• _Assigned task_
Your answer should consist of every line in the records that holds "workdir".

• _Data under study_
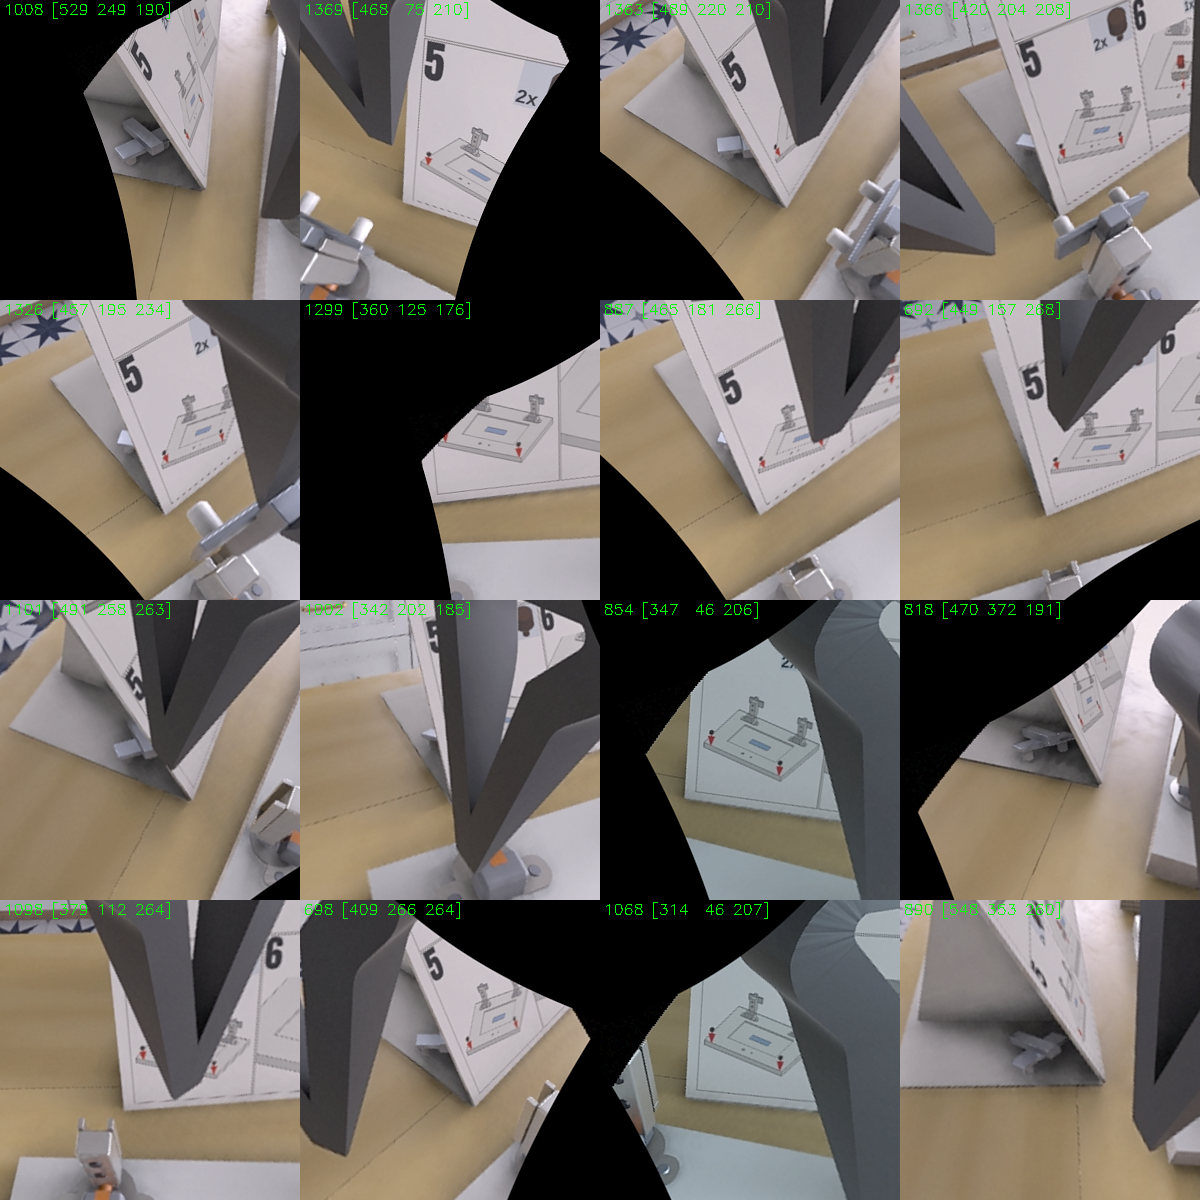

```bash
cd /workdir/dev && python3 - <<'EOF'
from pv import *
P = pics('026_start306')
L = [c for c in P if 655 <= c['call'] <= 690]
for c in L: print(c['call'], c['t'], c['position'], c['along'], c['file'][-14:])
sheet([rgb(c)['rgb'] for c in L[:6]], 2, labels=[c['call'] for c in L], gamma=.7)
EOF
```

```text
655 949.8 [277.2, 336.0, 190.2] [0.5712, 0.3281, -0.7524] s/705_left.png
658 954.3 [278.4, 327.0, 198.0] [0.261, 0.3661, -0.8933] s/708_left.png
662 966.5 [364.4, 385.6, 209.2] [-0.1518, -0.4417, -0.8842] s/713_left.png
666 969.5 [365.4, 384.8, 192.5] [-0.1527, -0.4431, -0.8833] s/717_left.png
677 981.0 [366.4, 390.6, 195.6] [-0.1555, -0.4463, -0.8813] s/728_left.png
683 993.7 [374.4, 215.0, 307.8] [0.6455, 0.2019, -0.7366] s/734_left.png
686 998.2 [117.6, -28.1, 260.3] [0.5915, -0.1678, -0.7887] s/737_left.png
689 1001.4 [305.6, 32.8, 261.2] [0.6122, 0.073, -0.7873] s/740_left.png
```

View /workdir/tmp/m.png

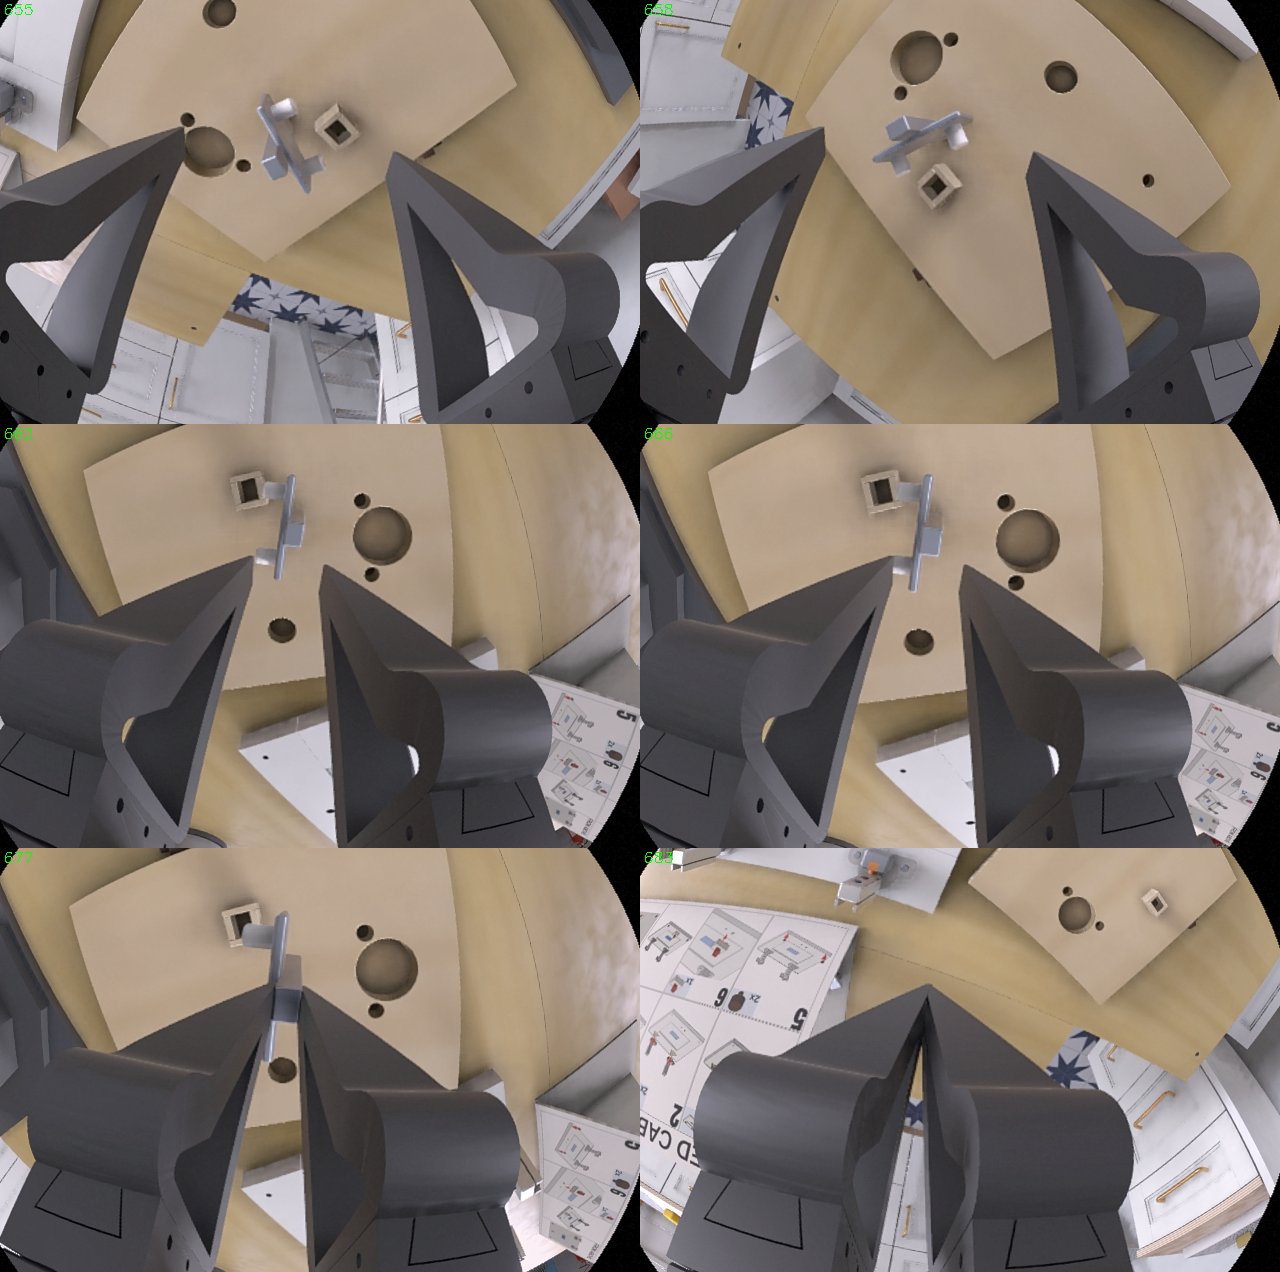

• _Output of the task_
cd /workdir/dev && python3 - <<'EOF'
View /workdir/tmp/m.png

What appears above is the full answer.